Bullying is more dangerous than we thought. A new survey reported that around 50 percent of adolescents who end up in the emergency room one way or another report being bullying or cyberbullying victims. Peer violence is the main cause for visits to the emergency room, poor mental and physical health and suicide thought among adolescents.
Soldiers that come back from war develop a mental disorder called PTSD (a stress disorder that occurs post a traumatic experience). The disorder might also appear in the case of survivors of terrible tragedies like an accident in which some of the members involved died. The main point is that the mental illness is commonly triggered by a very traumatic event or series of events.
Now take a deep breath and imagine the fact that 25 percent of adolescents that end up in the emergency department show definitive symptoms of PTSD. Bullying is more dangerous than we thought and almost a quarter of adolescents experience it.
Since the data was collected from the records of the emergency department, the researchers estimate that the real number of bullied children is much bigger than that. Most of them are afraid of coming forth and taking about their bullying problem because of peer pressure and because they fear possible repercussions from their violent peers.
If children are starting to show PTSD symptoms than bullying is more dangerous than we thought, especially cyber bullying which can be a lot harder to manage.

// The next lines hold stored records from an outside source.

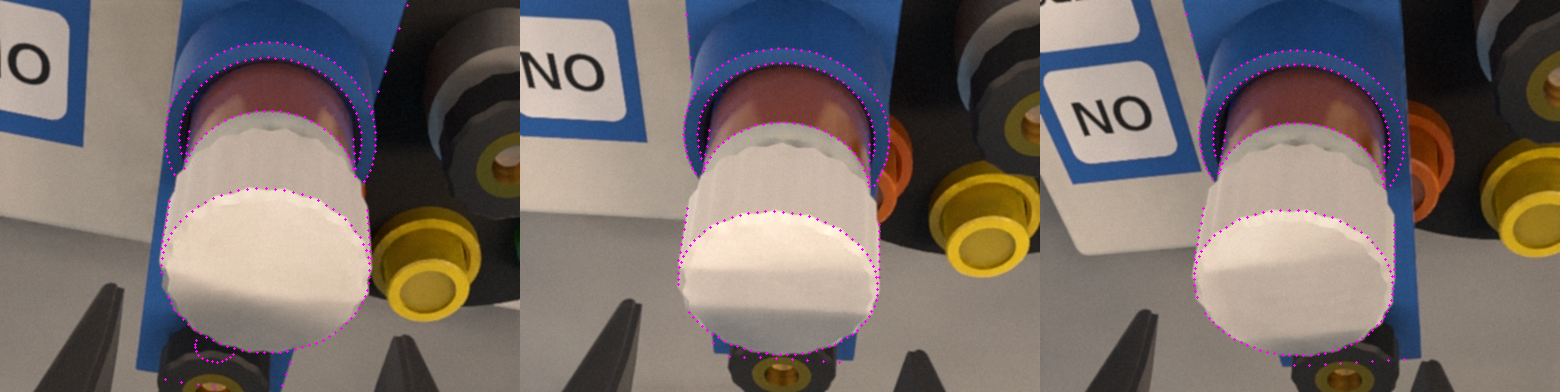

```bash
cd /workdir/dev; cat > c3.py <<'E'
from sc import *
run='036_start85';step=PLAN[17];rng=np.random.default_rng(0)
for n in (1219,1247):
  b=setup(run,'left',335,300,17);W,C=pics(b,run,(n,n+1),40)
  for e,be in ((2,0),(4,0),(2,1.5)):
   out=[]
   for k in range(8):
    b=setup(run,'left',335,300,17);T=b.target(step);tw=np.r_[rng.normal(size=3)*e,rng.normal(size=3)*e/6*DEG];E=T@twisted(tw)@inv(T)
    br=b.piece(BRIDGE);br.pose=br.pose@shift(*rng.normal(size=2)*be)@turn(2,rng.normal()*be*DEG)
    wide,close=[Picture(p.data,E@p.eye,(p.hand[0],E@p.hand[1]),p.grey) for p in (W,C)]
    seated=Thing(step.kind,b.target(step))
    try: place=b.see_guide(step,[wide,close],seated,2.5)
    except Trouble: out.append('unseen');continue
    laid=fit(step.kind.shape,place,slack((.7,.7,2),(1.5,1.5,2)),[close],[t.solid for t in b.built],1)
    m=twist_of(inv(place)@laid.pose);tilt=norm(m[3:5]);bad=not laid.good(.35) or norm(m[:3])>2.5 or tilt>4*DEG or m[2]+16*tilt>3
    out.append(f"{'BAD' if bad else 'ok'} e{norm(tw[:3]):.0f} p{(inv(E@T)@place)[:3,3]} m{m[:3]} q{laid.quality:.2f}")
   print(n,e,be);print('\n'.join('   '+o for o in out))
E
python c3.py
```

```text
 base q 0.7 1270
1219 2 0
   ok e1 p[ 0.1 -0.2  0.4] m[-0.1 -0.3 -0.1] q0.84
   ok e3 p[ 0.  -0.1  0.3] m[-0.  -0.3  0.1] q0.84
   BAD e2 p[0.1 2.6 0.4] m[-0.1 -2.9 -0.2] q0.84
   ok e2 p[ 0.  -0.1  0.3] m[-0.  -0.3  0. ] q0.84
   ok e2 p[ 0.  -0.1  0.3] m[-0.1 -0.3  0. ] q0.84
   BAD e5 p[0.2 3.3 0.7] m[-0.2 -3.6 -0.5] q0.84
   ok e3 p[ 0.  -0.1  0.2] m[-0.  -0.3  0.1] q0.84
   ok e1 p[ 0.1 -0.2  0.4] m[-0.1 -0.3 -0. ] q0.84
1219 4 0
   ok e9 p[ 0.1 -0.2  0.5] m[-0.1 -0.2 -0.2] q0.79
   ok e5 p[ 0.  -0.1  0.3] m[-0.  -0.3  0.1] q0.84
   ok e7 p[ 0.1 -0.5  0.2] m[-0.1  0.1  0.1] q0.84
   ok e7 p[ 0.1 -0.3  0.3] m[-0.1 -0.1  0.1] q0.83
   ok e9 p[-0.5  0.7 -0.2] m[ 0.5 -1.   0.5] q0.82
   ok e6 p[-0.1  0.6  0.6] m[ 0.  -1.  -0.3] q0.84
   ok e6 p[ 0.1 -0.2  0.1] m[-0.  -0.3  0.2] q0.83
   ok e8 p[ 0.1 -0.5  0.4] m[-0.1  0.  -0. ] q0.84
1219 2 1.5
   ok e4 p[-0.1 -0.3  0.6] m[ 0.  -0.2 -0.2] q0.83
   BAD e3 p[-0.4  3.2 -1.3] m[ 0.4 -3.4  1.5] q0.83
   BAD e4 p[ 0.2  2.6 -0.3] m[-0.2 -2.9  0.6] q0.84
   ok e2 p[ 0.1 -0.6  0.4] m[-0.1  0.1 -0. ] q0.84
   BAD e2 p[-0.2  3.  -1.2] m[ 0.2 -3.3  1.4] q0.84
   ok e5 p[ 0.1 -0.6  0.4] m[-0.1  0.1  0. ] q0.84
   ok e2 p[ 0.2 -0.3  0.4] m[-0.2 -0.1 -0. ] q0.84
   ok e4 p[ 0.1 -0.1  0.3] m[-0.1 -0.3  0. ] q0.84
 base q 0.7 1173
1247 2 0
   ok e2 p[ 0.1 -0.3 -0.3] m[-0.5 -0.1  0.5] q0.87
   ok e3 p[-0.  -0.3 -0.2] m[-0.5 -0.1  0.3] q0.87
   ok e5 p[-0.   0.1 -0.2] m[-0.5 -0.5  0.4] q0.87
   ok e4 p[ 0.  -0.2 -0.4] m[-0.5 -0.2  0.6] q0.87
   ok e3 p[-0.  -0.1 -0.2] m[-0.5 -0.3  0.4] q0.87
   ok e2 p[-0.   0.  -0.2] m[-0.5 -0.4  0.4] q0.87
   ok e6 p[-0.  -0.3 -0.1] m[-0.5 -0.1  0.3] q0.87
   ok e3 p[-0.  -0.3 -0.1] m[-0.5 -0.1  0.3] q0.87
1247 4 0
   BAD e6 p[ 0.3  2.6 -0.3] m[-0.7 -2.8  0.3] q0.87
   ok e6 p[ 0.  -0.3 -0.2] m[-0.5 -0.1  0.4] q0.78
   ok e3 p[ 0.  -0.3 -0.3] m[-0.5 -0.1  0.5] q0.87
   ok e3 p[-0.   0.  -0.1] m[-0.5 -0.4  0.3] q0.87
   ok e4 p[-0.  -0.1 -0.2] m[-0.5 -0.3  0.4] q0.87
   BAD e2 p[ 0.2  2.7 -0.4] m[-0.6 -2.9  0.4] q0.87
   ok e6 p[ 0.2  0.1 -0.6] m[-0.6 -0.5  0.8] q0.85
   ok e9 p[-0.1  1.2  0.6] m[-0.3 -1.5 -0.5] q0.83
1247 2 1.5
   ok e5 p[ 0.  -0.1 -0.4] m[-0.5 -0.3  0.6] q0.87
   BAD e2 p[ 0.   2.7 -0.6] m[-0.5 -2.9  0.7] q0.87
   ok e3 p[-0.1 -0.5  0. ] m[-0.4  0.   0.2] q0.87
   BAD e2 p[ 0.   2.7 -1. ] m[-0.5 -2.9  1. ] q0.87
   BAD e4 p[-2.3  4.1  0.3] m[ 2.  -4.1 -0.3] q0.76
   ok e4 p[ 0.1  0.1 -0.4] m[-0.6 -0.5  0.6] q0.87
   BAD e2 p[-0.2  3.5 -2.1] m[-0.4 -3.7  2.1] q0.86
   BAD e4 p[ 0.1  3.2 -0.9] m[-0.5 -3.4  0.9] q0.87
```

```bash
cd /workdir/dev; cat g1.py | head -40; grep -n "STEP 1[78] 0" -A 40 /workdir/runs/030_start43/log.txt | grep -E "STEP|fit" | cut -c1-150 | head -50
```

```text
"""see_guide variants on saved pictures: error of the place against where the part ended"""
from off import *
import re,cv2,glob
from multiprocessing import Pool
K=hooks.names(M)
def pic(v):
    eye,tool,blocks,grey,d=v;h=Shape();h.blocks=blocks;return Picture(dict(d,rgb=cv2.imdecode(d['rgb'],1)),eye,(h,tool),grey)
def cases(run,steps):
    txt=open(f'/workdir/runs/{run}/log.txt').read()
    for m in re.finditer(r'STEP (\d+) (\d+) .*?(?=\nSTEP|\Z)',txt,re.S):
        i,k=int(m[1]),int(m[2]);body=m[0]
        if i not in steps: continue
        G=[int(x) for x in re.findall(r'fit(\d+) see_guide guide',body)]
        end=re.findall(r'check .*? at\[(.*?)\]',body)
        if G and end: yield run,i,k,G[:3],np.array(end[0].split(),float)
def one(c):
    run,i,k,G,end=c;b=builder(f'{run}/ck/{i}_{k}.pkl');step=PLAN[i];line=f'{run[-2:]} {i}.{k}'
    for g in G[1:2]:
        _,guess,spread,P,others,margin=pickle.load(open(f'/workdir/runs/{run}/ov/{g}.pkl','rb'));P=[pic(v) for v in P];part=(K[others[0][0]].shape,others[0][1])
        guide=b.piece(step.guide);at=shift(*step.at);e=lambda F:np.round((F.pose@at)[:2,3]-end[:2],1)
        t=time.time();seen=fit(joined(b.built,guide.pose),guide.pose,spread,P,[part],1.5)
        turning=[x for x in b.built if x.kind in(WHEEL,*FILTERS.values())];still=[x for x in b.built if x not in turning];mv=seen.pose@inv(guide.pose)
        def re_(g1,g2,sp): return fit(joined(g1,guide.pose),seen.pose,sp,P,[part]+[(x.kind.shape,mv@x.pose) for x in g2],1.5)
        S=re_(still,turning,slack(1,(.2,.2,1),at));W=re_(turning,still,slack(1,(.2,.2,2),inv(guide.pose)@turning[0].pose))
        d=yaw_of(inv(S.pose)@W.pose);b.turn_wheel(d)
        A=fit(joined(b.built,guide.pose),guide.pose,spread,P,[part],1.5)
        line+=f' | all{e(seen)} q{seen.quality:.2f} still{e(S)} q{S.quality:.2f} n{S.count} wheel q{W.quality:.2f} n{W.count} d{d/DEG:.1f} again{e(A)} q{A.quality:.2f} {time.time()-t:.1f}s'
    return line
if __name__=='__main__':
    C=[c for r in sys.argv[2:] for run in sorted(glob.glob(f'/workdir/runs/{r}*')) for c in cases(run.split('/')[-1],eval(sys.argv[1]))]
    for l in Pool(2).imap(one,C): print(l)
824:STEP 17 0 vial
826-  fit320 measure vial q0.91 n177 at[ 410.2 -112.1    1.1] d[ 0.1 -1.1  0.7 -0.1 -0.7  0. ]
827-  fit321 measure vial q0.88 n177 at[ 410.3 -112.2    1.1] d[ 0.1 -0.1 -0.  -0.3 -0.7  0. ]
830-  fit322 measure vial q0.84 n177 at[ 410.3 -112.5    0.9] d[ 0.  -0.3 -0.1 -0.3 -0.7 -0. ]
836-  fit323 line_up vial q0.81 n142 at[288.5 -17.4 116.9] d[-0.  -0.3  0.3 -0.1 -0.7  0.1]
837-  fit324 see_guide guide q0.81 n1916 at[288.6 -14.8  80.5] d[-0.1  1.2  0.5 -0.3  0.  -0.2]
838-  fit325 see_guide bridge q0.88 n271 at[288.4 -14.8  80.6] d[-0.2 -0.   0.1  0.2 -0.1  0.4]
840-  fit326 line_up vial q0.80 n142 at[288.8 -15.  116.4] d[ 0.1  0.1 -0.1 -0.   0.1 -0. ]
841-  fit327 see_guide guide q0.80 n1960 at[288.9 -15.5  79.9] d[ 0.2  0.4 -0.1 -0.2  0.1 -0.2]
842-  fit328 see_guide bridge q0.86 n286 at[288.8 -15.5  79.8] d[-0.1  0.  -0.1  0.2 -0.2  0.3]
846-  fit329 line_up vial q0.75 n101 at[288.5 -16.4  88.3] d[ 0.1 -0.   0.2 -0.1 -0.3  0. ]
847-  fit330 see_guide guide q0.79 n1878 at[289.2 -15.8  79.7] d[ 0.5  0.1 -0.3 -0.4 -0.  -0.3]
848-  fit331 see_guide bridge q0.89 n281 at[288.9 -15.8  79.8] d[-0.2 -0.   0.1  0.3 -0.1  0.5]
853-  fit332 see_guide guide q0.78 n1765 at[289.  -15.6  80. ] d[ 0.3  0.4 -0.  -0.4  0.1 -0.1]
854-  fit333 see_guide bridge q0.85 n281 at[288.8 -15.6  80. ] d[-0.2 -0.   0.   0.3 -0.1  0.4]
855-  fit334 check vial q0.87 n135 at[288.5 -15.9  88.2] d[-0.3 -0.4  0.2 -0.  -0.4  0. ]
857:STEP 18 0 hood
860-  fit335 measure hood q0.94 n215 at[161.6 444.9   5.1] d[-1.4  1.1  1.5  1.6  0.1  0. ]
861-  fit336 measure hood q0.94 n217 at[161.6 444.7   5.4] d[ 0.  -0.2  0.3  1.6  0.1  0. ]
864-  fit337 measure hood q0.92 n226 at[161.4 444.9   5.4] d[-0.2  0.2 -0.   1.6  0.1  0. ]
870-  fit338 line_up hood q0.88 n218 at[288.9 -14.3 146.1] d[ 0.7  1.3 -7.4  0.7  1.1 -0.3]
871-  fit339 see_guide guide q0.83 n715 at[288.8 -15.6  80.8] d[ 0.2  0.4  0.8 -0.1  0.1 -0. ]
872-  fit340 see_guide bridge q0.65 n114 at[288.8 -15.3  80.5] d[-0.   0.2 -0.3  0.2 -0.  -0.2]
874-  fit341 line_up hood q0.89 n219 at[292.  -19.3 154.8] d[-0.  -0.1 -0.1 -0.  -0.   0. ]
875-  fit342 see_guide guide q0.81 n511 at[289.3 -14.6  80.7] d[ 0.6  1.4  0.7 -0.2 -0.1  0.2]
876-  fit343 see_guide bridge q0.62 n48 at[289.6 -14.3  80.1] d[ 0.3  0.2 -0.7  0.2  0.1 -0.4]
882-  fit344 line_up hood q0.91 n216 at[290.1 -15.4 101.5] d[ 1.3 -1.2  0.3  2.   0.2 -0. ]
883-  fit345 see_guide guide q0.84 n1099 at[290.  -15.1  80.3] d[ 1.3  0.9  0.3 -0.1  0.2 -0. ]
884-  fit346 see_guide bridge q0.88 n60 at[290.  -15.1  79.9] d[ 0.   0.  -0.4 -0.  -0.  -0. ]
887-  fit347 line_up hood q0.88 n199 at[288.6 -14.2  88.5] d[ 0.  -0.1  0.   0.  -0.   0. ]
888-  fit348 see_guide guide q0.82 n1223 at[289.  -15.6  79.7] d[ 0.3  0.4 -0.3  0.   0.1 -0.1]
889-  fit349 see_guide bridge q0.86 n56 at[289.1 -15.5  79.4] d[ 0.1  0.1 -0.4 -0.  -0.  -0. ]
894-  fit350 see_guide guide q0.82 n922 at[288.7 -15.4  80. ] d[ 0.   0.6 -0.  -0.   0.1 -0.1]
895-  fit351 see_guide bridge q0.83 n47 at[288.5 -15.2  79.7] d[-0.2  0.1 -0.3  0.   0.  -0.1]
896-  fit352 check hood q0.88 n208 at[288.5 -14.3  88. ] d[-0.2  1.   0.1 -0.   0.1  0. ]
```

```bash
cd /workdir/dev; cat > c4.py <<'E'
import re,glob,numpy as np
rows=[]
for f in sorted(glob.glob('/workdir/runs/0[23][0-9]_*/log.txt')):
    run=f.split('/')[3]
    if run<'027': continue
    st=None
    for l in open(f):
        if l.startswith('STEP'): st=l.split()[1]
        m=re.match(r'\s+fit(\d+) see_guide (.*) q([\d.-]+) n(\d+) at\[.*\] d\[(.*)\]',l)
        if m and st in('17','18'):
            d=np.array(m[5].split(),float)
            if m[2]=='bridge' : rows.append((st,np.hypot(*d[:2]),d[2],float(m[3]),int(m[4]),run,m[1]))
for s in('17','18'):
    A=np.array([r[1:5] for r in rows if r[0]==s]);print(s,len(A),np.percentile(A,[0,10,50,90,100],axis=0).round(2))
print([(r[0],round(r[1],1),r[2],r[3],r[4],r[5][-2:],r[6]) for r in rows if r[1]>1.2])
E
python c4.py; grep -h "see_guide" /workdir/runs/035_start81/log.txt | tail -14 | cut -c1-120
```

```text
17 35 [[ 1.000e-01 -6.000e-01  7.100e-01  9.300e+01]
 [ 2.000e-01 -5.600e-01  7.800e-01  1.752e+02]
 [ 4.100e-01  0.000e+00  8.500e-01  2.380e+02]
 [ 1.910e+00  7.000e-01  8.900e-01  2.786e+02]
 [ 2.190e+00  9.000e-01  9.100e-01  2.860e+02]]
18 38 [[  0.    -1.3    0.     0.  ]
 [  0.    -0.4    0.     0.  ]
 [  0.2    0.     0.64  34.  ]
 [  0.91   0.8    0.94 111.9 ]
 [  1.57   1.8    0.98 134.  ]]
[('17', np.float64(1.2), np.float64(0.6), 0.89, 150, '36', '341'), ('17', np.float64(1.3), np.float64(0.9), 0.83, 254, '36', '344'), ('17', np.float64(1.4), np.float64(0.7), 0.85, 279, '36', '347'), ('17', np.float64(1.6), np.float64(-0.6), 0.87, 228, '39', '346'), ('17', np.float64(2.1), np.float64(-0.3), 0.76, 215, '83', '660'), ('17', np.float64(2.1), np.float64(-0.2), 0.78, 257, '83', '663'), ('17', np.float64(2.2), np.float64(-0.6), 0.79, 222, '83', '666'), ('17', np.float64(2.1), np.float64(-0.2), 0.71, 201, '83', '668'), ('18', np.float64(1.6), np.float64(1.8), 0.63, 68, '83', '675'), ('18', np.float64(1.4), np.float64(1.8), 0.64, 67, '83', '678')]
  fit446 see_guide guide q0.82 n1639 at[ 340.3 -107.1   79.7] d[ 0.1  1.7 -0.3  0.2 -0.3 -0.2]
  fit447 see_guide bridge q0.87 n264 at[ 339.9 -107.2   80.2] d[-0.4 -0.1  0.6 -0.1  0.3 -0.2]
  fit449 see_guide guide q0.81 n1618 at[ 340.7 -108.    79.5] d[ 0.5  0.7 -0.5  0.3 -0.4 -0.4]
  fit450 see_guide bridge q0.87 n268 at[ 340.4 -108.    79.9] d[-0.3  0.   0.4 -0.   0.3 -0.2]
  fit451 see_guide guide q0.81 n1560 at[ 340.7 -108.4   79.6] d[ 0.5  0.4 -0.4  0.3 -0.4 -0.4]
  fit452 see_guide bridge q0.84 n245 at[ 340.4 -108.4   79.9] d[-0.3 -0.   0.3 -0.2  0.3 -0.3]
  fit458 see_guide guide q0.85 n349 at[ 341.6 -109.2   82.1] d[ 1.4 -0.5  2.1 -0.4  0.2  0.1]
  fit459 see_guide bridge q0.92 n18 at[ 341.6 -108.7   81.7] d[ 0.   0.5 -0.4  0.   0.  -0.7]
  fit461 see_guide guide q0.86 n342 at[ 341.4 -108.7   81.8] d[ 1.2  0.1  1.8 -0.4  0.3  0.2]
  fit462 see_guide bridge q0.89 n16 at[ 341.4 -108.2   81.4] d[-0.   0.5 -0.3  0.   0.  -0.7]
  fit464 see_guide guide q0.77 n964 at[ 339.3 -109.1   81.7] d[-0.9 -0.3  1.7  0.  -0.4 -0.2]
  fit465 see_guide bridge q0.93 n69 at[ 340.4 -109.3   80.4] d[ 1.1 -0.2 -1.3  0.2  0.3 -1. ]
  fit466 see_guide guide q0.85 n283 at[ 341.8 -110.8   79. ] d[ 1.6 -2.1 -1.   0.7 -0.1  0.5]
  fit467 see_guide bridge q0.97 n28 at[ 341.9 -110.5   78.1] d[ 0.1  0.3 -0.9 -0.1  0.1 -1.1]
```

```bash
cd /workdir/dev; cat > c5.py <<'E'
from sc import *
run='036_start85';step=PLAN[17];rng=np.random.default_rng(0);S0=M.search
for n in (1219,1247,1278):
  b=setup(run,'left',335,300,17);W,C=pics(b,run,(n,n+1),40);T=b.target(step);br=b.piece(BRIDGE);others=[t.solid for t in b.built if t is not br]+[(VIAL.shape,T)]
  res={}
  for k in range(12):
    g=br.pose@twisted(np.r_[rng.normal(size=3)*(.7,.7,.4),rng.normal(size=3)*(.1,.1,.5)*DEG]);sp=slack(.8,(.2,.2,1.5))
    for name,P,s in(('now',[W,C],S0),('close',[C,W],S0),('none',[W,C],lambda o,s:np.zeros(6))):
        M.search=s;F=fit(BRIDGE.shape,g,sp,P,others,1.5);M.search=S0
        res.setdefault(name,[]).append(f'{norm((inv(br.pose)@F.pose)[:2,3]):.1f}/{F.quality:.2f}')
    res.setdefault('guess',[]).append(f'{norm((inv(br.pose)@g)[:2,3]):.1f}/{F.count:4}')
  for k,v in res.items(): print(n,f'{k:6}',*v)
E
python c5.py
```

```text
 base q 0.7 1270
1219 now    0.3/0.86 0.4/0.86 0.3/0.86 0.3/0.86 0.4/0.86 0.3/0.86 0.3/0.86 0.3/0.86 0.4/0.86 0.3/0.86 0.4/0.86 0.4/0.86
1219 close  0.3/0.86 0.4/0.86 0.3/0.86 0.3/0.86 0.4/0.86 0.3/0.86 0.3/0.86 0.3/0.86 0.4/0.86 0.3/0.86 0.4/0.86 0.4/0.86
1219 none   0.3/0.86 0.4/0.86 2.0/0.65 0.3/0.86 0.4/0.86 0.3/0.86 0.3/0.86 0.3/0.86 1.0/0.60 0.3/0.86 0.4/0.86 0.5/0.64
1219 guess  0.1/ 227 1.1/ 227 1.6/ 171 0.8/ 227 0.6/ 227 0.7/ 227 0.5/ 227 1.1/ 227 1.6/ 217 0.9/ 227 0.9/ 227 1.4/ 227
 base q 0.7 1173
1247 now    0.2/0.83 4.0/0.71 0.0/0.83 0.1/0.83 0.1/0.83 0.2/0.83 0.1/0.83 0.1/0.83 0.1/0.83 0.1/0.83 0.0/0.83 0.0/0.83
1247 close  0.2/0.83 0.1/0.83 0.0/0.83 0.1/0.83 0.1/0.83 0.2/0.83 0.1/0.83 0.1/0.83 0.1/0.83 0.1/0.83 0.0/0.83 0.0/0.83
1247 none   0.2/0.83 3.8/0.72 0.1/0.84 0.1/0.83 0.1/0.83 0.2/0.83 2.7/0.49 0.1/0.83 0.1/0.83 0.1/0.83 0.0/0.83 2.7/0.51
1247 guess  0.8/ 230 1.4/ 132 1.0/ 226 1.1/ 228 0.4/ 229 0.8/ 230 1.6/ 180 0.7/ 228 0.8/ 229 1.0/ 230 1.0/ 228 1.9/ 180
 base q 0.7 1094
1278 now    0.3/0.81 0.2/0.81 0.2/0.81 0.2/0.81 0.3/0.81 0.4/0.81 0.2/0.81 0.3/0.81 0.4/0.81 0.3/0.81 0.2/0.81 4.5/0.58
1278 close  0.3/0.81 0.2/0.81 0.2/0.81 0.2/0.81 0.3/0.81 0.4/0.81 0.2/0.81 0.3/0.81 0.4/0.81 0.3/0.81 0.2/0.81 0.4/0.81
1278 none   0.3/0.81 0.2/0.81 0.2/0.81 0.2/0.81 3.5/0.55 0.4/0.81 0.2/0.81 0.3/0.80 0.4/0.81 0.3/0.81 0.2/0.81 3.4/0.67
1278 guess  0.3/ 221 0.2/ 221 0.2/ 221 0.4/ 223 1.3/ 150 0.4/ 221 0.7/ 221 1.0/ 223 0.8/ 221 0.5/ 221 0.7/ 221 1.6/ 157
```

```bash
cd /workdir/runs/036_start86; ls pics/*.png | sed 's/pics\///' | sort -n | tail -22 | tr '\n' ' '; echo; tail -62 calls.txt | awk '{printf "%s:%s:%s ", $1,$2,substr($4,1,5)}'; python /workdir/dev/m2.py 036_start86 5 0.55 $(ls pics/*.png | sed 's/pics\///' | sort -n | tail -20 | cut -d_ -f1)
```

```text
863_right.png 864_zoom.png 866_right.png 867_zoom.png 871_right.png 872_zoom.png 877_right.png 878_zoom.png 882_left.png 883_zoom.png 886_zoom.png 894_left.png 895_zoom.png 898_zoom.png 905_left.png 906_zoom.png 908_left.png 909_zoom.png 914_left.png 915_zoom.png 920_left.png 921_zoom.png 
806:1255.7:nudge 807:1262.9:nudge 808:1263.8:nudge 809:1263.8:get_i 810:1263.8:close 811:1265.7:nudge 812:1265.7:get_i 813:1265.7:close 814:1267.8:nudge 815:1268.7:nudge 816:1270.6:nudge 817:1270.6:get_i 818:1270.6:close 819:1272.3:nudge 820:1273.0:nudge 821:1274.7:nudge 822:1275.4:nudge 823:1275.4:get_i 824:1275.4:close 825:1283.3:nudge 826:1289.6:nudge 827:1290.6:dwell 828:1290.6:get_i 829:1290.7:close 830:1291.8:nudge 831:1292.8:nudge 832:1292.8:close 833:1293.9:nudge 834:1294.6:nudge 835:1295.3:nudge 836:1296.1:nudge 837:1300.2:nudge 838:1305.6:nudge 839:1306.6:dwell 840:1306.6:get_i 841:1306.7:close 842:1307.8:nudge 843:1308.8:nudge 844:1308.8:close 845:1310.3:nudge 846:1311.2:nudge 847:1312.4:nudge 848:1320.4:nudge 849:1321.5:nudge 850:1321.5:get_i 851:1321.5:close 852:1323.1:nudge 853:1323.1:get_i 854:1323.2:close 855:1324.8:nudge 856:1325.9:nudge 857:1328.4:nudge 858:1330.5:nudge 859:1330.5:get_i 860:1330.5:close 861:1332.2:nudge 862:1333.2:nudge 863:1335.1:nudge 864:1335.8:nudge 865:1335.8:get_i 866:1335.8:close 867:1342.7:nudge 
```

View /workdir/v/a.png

A team of researchers examined a little over 350 teens that visited the emergency department in a Children’s Hospital. Regardless of the reason that brought them there, the doctors discovered that the adolescents reported PTSD-related symptoms in 23.2 percent of the times. Moreover, 19.9 percent presented symptoms linked to depression and 11.3 actually admitted of having considered suicide as a method of ending the bullying.
Furthermore, 46.5 percent of the adolescents reported to have been the victims of peer violence, 46.7 were affected by cyberbullying and 58.9 percent were exposed to community violence in one way or another.
Megan Ranney, the lead author of the cited study said that adolescents who develop PTSD at such an early age could be exposed to long-term health problems. Ranney explained that the children might end up suffering from a functional impairment on a long-term basis, a poor state of physical health, an increased need for mental health services and academic failure.
The researcher also adds that PTSD can be treated, but the disorder is undertreated, underdiagnosed and underreported. Especially when it comes to adolescents and children.
Bullying is more dangerous than we thought and Ranney urges the doctors to check for PTSD symptoms when a child or adolescent checks into the hospital, regardless if their visit is linked to a traumatic event or not.